Jasne, że bliscy tych idiotów zarzucą mi, że nie mam serca. Rozumiem to. Do najgłupszego stworzenia, obcując z nim, idzie się przywiązać - rybki, axolotla, czy legwana. Idzie rozwinąć doń stosunek emocjonalny. Jednak odrzucając emocje, afekt, sentyment, a patrząc do bólu racjonalnie, na śmierci jednostek głupich gatunek tylko zyskuje. I znów refutuję zarzuty, że jestem nietolerancyjnym bydlakiem bez serca i że trzeba mnie spalić za popieranie tak rozumianej eugeniki. Wy, Moi Drodzy Hipokryci, też wspieracie eugenikę. Cichcem. Lecząc dziecko w łonie matki, poprzez szczepienia, inkubatory i tak dalej. Warto więc wziąć rzeczywistość na klatę.
Dziedziczy się wiele cech paskudnych. A nawet nie tylko cech, bo zdarza się "dziedziczenie" alkoholizmu, czy biedy. Sedno problemu nie tkwi bowiem tylko i jedynie w genach. Działa również poprzez wychowanie. W obu przypadkach dobrze, jeśli darwinizm zadziała odpowiednio szybko. Albo zanim idioci zdążą się rozmnożyć, albo zanim zaczną owoc swojego rozrodu wychowywać.

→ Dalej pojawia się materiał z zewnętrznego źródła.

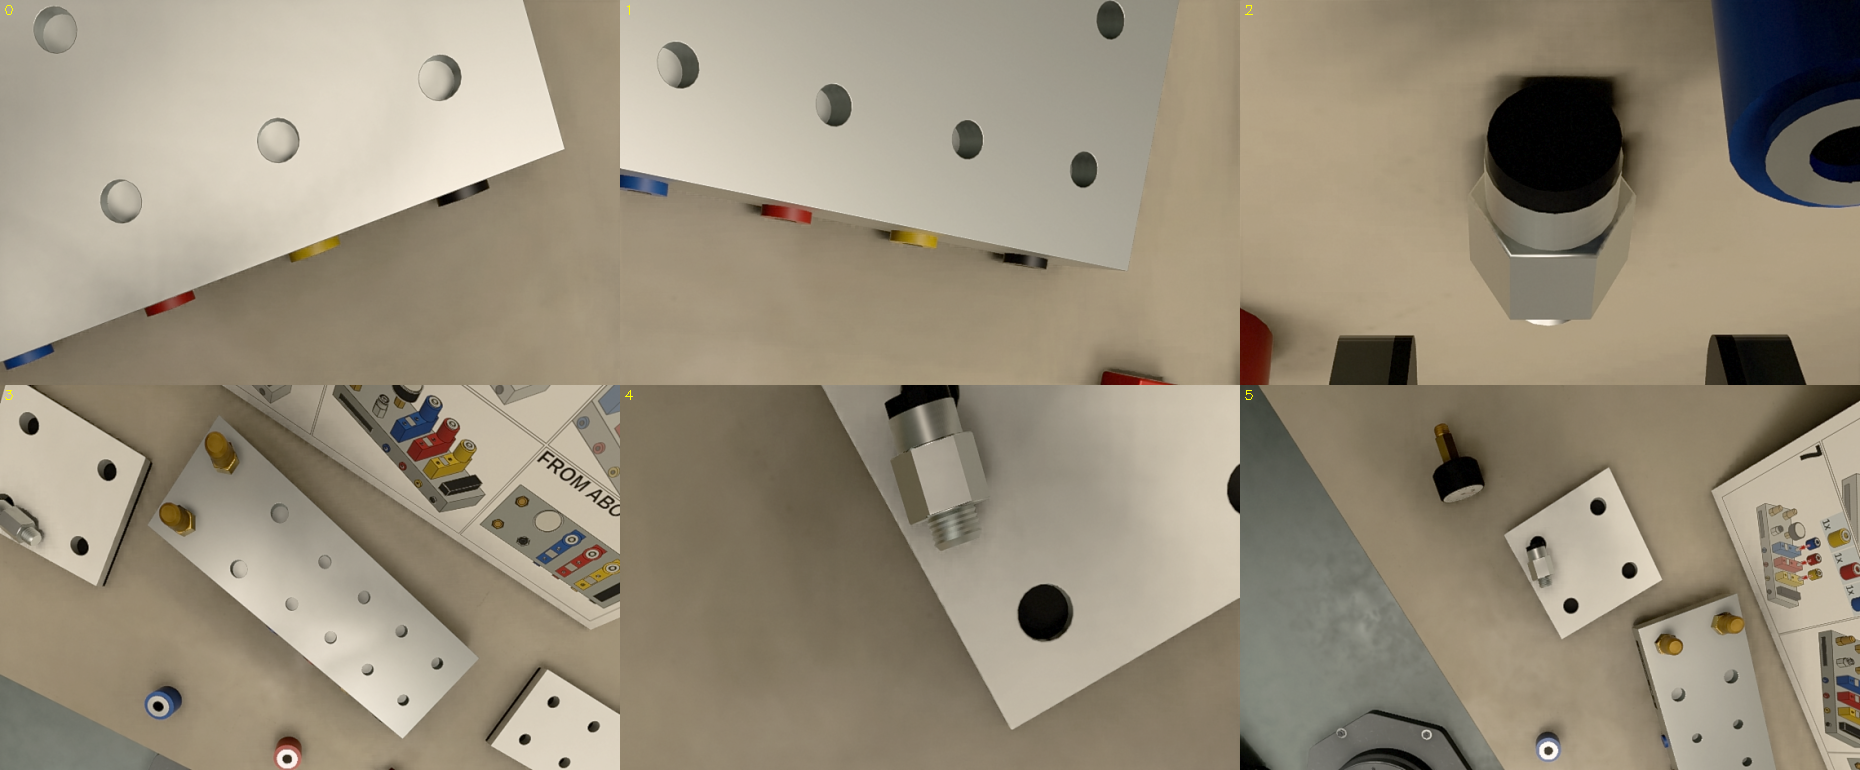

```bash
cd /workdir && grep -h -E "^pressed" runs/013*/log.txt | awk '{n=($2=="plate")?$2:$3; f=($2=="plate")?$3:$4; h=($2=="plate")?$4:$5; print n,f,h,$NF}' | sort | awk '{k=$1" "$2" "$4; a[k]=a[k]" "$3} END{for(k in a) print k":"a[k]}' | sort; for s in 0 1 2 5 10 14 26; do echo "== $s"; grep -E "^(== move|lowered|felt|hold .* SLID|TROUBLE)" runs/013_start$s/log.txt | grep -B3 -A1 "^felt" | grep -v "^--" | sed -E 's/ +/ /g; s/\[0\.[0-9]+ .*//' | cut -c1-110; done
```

Wracając do Portugalii. Szkoda dzieciaków. Łączę się z nimi w bólu. Plus taki, że to, co się stało znacznie zmniejsza szansę, że one same zginą kiedyś spadnięte z klifu podczas strzelania samoje*ki. Czyli o tę - abstrakcyjną, wydawałoby się - możliwość - są bezpieczniejsze.